Flagg Chapel has had a fairly chequered history. Its foundation stone was laid in July 1838 and the opening service took place in July 1839. Situated in a rather remote spot in Derbyshire, it has closed or been near to closure on a number of occasions.
The stained-glass window is in memory of Charles Wollen, a lay preacher from Sheffield who had largely been responsible, for many years, for keeping the services going. He died on 11 April 1898. An inscription below the images reads To the Glory of God and in loving memory of Charles Wollen who died April 11th 1898 aged 82 years. Erected by his friends as a tribute to his transparent goodness, and as a mark of their appreciation of his self-denying labours during many years for the congregation worshipping in this chapel.
The window portrays Jesus with the woman at the well (John, Chapter 4).
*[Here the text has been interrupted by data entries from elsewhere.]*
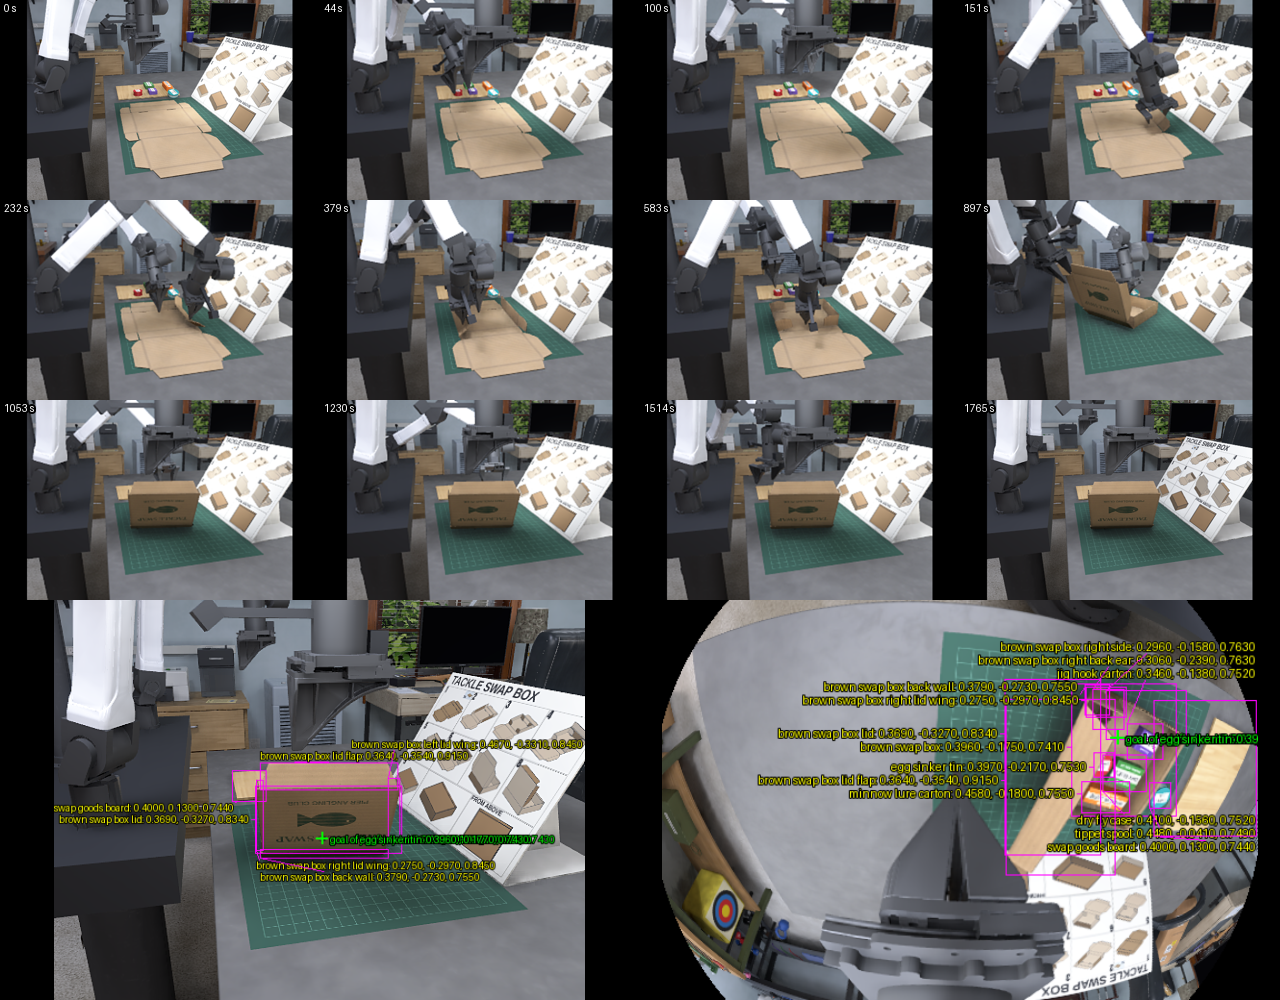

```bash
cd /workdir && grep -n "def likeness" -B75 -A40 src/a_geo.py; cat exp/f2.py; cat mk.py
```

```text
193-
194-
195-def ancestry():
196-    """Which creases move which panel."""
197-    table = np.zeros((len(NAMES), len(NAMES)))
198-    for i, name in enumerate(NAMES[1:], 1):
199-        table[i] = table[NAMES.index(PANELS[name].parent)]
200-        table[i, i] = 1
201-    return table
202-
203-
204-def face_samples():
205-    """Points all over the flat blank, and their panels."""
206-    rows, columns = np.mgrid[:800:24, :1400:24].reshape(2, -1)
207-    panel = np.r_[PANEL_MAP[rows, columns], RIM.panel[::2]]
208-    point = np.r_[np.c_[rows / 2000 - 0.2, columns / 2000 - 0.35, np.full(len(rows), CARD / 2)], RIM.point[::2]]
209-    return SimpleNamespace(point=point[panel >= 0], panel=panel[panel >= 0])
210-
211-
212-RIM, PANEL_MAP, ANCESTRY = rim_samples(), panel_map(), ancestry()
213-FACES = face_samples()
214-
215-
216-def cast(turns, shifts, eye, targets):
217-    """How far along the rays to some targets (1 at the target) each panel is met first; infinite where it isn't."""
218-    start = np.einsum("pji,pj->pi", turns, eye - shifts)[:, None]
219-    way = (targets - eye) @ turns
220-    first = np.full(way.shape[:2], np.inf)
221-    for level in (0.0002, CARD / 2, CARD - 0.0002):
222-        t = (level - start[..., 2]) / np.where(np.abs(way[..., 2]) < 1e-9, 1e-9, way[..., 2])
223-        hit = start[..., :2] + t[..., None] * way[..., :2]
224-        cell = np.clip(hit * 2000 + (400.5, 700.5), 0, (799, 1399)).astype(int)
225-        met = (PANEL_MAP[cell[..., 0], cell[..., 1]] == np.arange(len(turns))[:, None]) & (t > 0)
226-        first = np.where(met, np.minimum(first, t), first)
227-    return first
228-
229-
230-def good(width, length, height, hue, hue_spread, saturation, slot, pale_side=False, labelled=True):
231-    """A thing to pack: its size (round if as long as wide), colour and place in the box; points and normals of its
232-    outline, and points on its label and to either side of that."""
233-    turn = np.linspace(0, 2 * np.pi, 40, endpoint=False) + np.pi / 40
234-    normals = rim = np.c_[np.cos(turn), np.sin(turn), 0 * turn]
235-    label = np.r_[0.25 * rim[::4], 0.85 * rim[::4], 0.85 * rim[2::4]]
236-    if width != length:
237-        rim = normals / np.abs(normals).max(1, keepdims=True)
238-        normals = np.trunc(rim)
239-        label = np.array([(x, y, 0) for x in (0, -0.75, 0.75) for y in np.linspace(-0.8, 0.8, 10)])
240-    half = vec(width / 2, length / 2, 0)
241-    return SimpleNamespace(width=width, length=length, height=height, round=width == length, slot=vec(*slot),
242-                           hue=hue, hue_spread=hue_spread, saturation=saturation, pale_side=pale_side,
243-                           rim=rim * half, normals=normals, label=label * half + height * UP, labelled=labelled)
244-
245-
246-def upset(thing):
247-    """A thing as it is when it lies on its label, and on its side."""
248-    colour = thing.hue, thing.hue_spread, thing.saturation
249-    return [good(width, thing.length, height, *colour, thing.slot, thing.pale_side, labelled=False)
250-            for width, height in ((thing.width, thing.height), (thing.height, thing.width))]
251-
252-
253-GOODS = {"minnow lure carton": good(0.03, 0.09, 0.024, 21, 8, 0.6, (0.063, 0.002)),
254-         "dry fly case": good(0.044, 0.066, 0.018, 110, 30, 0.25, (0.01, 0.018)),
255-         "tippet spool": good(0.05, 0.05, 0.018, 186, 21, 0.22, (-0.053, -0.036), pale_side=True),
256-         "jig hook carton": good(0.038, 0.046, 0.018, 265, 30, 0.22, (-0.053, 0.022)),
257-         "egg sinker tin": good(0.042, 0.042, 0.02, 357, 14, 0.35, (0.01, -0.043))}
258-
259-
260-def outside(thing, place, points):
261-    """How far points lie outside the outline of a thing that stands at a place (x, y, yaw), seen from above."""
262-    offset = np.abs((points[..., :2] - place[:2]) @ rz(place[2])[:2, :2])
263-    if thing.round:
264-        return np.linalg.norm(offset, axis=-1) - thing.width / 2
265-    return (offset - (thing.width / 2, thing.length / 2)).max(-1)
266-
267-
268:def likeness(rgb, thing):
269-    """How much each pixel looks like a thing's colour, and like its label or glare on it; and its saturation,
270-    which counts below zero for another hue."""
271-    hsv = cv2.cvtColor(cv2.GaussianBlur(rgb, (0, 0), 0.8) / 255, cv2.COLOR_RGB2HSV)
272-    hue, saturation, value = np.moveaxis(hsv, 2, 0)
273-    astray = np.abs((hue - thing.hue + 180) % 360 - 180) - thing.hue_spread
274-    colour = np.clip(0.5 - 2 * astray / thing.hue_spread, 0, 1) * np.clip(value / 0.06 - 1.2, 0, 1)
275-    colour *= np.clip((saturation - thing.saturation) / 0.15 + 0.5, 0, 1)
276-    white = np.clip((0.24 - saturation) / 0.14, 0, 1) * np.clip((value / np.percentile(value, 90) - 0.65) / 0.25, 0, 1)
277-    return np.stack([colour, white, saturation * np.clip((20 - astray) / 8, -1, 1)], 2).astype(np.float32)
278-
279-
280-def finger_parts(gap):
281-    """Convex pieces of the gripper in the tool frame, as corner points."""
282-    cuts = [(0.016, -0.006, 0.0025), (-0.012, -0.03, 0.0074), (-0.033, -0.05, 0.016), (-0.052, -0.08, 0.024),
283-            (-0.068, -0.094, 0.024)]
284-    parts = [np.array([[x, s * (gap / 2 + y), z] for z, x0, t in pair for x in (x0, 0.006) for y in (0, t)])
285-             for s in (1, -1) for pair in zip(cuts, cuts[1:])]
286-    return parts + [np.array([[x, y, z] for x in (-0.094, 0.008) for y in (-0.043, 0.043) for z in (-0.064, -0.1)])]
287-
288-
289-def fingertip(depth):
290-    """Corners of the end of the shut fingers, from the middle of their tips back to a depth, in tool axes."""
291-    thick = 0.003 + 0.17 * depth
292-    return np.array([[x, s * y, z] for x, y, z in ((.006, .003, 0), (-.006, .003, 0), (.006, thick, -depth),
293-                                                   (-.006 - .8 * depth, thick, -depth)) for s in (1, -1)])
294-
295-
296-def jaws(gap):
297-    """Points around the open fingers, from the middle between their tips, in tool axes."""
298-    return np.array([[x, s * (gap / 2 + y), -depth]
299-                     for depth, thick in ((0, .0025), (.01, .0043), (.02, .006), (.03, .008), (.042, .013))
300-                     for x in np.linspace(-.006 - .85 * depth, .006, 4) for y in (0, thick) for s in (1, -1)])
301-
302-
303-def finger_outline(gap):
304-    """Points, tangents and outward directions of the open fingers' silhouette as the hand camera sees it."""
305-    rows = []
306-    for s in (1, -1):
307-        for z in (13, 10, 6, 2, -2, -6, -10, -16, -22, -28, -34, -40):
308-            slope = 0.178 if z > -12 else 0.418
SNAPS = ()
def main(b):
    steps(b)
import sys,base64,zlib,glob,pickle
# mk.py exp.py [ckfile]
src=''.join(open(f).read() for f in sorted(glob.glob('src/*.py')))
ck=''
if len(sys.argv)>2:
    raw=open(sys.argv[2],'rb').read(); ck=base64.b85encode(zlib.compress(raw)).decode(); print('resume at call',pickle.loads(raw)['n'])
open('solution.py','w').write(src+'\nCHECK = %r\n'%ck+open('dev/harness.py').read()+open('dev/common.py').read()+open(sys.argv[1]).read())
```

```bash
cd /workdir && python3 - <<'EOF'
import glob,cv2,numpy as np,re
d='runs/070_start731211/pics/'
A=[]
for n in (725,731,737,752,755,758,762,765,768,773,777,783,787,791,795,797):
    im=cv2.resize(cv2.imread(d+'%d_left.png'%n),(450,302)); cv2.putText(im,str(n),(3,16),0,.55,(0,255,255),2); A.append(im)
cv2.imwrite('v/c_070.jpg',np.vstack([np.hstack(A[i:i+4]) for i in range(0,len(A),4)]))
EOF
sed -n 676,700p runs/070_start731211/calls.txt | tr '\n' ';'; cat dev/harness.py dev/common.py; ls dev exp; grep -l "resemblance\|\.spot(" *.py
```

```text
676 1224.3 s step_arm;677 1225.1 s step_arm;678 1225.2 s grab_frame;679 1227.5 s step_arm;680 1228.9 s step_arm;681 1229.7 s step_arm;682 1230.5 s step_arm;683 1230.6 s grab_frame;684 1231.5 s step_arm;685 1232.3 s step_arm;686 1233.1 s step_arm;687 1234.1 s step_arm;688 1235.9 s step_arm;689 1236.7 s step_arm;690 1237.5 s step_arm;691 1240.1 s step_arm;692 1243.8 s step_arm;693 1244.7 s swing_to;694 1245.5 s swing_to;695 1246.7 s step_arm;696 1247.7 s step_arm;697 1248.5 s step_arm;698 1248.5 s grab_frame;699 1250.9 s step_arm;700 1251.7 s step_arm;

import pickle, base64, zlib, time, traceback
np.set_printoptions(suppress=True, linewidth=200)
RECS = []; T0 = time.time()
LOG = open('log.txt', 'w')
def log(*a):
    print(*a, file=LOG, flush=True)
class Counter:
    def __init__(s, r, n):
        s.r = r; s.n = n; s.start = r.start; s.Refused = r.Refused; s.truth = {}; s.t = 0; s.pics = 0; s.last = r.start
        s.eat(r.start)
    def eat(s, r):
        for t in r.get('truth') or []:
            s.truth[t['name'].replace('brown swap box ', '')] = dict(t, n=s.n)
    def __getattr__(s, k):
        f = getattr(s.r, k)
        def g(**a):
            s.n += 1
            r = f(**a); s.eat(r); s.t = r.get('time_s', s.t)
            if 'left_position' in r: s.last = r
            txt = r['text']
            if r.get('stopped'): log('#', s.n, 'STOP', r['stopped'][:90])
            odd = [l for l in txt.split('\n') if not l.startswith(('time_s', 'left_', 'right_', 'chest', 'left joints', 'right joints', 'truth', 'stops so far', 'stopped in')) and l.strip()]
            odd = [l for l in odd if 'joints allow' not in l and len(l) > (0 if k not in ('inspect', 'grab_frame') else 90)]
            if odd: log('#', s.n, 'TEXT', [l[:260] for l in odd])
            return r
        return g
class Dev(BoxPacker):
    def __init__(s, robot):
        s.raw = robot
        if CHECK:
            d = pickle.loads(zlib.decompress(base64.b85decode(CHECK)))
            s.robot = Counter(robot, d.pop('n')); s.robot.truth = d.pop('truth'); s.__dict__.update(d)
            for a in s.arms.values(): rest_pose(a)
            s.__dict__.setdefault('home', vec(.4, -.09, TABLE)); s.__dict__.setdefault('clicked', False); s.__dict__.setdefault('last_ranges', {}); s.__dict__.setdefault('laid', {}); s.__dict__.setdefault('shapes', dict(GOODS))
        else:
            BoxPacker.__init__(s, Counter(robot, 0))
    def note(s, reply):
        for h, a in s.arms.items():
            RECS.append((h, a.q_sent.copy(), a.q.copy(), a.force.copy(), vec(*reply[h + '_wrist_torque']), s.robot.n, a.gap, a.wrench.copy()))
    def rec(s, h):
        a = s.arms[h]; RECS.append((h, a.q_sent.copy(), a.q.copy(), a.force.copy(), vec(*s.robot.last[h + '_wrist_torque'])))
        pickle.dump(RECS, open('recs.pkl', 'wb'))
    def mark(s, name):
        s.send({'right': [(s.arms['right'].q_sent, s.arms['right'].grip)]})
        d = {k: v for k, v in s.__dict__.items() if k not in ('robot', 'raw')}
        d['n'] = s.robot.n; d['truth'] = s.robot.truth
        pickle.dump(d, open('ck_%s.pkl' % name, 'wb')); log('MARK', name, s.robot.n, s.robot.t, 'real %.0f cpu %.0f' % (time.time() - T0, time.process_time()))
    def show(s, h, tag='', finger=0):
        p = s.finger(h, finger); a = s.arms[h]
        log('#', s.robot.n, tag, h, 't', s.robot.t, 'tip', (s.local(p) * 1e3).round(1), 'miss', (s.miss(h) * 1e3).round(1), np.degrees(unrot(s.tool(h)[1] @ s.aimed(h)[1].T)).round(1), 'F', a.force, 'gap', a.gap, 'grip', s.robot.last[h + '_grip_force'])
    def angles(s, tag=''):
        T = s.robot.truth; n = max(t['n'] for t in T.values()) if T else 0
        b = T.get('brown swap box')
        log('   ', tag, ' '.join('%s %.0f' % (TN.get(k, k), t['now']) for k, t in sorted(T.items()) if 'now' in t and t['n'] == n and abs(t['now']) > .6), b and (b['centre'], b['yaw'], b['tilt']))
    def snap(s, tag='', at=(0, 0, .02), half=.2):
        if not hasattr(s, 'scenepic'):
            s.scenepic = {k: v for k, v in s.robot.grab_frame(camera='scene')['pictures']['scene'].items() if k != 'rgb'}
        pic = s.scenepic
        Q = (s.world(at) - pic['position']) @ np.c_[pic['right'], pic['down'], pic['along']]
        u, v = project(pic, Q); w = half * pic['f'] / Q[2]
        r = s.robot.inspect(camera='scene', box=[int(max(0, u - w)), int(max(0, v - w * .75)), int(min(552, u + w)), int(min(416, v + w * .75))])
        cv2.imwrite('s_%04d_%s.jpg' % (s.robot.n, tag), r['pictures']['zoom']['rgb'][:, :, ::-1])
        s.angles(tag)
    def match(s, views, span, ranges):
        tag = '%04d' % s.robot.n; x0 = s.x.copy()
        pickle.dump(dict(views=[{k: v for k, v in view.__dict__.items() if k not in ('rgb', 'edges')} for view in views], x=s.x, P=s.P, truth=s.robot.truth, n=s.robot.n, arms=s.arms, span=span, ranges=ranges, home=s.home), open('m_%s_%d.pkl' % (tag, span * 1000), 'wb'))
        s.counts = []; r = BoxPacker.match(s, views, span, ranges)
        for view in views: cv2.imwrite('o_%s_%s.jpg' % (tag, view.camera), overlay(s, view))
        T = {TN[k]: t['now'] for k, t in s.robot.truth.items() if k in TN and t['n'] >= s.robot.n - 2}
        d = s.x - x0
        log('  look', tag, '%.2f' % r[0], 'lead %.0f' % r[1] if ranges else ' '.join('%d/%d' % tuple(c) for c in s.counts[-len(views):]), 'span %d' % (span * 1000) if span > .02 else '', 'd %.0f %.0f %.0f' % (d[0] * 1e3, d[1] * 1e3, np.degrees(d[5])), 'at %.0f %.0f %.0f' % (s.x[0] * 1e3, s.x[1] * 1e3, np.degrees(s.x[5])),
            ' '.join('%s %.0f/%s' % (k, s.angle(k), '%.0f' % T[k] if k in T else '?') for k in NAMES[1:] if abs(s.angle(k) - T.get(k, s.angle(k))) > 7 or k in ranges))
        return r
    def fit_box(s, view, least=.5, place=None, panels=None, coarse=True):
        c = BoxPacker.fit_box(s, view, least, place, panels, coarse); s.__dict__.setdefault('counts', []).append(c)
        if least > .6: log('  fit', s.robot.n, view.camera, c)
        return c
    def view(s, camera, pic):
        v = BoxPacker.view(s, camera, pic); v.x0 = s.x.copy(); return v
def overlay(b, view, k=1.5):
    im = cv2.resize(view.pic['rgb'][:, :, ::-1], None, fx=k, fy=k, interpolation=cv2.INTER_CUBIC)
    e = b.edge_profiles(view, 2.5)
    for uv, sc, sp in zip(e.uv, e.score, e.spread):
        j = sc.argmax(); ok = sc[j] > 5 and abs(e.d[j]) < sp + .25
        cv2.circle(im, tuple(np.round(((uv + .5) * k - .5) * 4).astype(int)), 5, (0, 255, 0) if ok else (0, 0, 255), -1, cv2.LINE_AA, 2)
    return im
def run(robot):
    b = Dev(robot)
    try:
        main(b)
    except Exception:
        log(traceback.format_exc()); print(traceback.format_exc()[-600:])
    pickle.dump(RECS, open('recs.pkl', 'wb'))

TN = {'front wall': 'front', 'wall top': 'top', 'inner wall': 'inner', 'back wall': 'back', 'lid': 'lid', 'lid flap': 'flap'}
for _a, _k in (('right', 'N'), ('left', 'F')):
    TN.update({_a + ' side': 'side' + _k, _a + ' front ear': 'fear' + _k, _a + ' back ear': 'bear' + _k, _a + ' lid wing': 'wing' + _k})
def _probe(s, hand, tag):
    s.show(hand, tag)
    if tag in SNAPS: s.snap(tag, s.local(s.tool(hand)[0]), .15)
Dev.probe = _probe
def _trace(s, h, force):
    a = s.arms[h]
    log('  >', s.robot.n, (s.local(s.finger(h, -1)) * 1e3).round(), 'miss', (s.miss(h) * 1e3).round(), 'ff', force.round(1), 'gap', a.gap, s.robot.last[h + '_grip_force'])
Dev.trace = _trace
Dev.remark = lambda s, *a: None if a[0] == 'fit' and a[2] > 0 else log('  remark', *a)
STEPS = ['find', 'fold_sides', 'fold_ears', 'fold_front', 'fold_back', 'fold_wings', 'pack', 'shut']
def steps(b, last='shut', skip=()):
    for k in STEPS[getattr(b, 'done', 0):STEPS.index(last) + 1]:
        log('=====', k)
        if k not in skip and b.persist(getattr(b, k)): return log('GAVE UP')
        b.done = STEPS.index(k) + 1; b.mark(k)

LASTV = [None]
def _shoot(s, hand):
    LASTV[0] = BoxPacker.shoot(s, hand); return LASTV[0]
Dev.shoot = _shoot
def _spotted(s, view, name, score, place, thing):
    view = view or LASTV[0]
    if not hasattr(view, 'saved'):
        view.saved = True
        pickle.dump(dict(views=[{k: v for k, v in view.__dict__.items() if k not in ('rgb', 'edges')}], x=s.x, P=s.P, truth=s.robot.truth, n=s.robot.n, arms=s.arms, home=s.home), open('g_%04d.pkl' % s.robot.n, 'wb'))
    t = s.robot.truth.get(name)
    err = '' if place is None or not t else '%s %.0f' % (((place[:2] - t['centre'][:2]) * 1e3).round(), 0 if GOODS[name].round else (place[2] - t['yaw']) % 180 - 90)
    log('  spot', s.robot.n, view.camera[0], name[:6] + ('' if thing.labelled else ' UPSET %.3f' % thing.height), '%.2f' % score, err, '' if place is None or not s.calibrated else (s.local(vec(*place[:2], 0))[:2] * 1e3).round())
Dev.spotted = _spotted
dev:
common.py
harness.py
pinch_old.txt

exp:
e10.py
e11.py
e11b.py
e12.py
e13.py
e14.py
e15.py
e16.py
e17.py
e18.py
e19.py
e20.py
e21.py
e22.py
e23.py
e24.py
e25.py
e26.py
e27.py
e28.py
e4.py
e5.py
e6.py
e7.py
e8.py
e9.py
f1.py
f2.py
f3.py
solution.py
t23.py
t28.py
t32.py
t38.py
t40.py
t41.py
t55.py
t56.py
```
In 1927 its Unitarian trustees were planning to sell it when Annie Beard Woodhouse decided that it might be revived as a sort of 'youth chapel' and meeting place for young people.
Mrs Woodhouse was a granddaughter of John Relly Beard, founder of Unitarian College, Manchester. Her father, James Rait Beard, became president of the Manchester District Association and she and he went driving around to visit buildings in their area. Flagg was in their itinerary and they found it in a run-down state. Mrs Beard decided to buy a property nearby, the Green, which whe could use as a weekend cottage, partly as a personal retreat to escape the smog of central Manchester and also to support a cause which was in need of encouragement.
She gave the property to FOY, the Fellowship of Youth, because of the tumbled down barn on the drive which some of the then young people thought would make a good FOY project.
The last Unitarian congregation ceased to meet in 1963 and the chapel was then used by Anglicans. The recent re-introduction of occasional Unitarian services dates from 1989, which as it happens was the 150th anniversary of the opening of the building.